Dem BF droht in seinem Herkunftsland Afghanistan weder eine asylrelevante Verfolgung durch die von ihm behaupteten Mörder seines Vaters, noch lässt sich eine solche aus dem Aufenthalt des BF in Europa bzw. der allgemeinen Sicherheitslage in Afghanistan ableiten.

Unter Berücksichtigung der individuellen Situation des BF und der Sicherheits- und Versorgungslage in Afghanistan, insbesondere in seiner Herkunftsprovinz Baghlan sowie in den Städten Herat und Mazar-e Sharif, kann nicht festgestellt werden, dass sich die Umstände, die zur Gewährung des subsidiären Schutzes geführt haben, seit der Zuerkennung des Status des subsidiär Schutzberechtigten mit Bescheid des Bundesamtes für Fremdenwesen und Asyl vom 27.02.2017 Zl.
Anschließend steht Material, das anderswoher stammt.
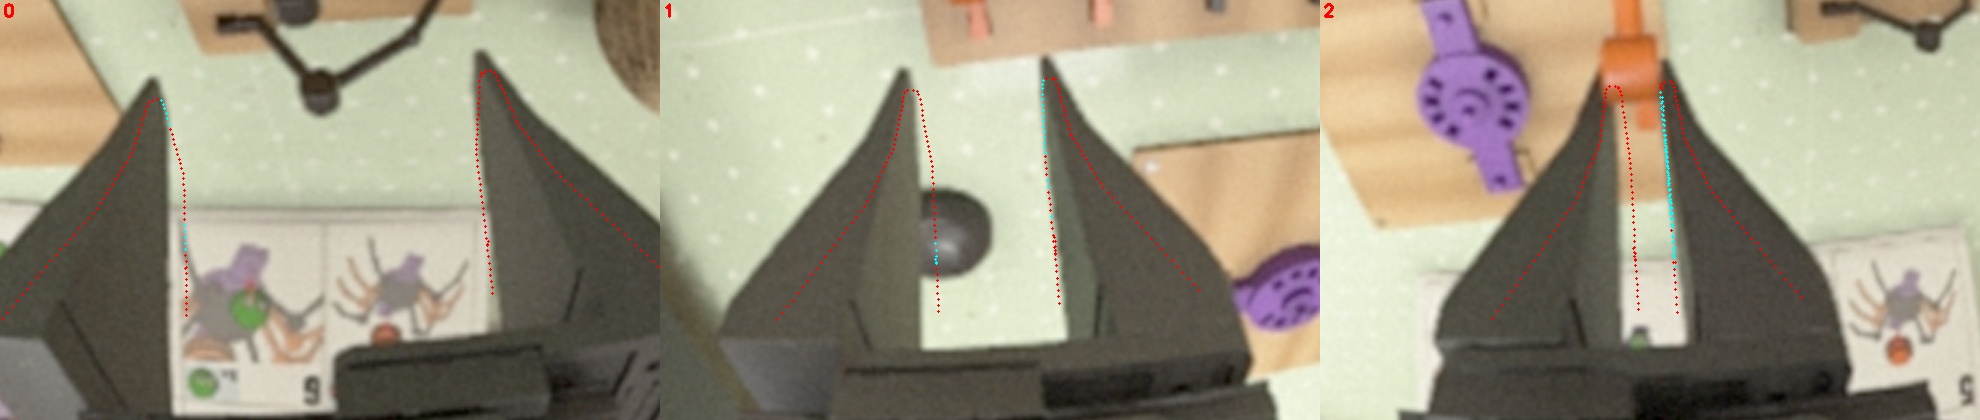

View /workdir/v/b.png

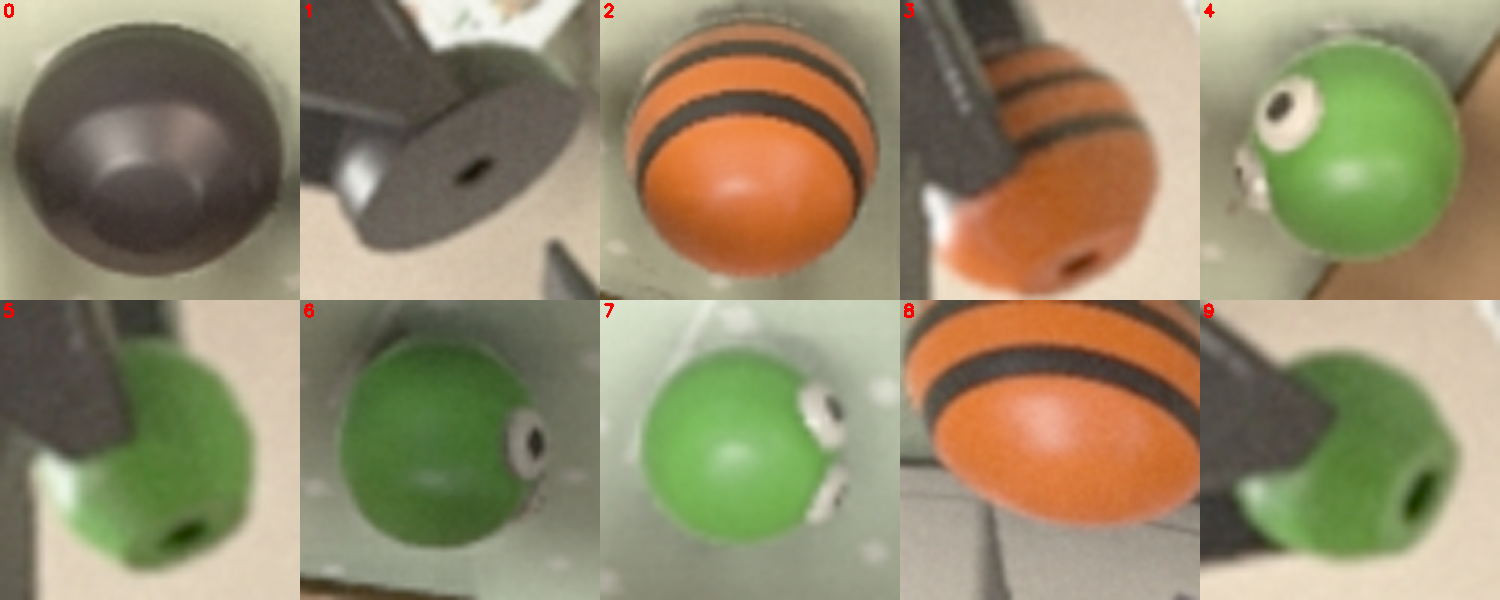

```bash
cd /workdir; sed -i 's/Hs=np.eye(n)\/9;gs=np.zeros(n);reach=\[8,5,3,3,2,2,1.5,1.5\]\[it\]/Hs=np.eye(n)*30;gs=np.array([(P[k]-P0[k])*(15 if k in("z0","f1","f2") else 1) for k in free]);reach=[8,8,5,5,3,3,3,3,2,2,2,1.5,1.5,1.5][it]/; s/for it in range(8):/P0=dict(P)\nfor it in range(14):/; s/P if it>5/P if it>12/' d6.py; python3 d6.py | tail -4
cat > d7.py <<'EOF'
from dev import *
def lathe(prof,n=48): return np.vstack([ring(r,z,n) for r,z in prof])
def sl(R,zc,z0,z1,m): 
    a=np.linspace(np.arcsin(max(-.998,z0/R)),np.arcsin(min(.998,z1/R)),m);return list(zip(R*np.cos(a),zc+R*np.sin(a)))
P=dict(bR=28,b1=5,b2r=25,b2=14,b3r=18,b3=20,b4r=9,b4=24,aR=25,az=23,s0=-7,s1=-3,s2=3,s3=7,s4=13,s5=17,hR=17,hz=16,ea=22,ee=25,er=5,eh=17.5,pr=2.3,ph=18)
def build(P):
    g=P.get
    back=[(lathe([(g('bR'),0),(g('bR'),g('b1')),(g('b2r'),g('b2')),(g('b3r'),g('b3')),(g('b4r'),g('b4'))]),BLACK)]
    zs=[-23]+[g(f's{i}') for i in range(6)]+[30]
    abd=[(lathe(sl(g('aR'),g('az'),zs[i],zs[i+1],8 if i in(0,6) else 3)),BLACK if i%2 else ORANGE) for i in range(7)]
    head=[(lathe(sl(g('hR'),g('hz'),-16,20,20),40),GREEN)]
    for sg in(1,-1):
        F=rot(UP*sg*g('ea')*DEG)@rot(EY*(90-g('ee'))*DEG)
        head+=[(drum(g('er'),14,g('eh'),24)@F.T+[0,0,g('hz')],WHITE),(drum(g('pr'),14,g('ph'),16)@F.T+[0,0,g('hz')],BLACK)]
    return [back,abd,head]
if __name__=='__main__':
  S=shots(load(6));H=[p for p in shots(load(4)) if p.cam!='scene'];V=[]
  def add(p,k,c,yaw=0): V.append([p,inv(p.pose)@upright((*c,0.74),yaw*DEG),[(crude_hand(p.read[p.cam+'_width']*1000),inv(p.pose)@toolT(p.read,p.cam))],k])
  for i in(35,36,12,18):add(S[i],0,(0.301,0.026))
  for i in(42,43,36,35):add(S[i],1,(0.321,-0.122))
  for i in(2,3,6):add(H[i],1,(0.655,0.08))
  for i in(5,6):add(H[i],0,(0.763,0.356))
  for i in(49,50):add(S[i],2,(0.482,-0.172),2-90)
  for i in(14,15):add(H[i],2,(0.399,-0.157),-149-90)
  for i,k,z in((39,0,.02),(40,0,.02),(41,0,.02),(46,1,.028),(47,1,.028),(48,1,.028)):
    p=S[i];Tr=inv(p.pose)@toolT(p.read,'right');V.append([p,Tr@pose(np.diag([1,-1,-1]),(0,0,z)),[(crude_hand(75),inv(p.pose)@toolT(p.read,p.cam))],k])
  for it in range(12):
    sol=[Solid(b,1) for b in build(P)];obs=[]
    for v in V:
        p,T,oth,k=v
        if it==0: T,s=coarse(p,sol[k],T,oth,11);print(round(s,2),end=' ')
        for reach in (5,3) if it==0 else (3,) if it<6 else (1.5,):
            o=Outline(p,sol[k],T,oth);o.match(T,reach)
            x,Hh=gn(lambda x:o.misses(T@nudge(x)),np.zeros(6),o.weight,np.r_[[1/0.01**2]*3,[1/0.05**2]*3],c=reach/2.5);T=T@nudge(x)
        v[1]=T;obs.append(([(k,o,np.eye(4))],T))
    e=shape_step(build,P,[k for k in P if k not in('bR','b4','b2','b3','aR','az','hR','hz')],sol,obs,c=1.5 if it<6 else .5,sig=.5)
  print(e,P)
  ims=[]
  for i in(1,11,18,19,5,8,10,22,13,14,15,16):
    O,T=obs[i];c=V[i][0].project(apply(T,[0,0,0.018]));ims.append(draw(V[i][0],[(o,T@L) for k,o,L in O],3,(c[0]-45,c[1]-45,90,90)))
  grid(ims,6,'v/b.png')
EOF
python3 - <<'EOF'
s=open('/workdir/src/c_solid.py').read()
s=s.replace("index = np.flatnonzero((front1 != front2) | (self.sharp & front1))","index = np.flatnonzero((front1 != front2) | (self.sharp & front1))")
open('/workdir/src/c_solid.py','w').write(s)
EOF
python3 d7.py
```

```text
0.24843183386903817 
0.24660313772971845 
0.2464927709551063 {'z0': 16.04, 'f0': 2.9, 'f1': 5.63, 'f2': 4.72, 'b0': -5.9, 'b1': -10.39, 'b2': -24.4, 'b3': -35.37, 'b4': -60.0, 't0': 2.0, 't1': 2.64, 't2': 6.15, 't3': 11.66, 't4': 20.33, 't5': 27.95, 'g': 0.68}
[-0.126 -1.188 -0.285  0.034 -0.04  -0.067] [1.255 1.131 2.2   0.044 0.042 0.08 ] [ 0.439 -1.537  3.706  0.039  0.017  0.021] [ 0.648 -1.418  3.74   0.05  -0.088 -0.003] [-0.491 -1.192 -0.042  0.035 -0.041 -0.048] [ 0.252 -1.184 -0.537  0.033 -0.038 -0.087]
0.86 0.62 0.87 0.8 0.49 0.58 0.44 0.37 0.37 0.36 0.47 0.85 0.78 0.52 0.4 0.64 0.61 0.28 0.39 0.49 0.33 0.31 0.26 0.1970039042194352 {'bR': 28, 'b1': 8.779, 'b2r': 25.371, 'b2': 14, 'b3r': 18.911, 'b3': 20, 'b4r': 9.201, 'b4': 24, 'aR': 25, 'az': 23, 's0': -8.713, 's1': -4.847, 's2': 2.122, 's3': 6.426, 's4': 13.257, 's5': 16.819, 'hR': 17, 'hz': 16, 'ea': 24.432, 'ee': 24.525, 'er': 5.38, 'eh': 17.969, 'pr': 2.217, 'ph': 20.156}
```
XXXX bzw. seit der letzten Verlängerung der befristeten Aufenthaltsberechtigung mit Bescheid vom 31.01.2018 wesentlich und nachhaltig verändert haben. Auch in Bezug auf die subjektive Situation des BF ist keine wesentliche und nachhaltige Veränderung zum Zeitpunkt des Zuerkennungsbescheids und Verlängerungsbescheids eingetreten. Der BF verfügt nach wie vor über keine formelle bzw. qualifizierte Berufsausbildung.

Es liegen auch keine Anhaltspunkte bzw. Gründe dahingehend vor, dass der BF die Voraussetzungen der Gewährung des Status des subsidiär Schutzberechtigten nach § 8 Abs. 4 AslyG 2005 bereits im Zeitpunkt des Zuerkennungsbescheides nicht erfüllt hätte.

Zur allgemeinen Situation sowie zur Sicherheitslage im Herkunftsland des BF wird – wie bereits im angefochtenen Bescheid – (auszugsweise) Folgendes festgestellt:

Covid 19

Letzte Änderung 11.06.2021

Entwicklung der COVID-19 Pandemie in Afghanistan

Der erste offizielle Fall einer COVID-19 Infektion in Afghanistan wurde am 24.2.2020 in Herat festgestellt (RW 9.2020; vgl UNOCHA 19.12.2020). Laut einer vom afghanischen Gesundheitsministerium (MoPH) durchgeführten Umfrage hatten zwischen März und Juli 2020 35% der Menschen in Afghanistan Anzeichen und Symptome von COVID-19. Laut offiziellen Regierungsstatistiken wurden bis zum 2.9.2020 in Afghanistan 103.722 Menschen auf das COVID-19-Virus getestet (IOM 23.9.2020). Aufgrund begrenzter Ressourcen des öffentlichen Gesundheitswesens und der Testkapazitäten, der Testkriterien, des Mangels an Personen, die sich für Tests melden, sowie wegen des Fehlens eines nationalen Sterberegisters werden bestätigte Fälle von und Todesfälle durch COVID-19 in Afghanistan wahrscheinlich insgesamt unterrepräsentiert (HRW 14.1.2021; vgl. UNOCHA 18.2.2021, USAID 12.1.2021, UNOCHA 19.12.2020, RFE/RL 23.2.2021a).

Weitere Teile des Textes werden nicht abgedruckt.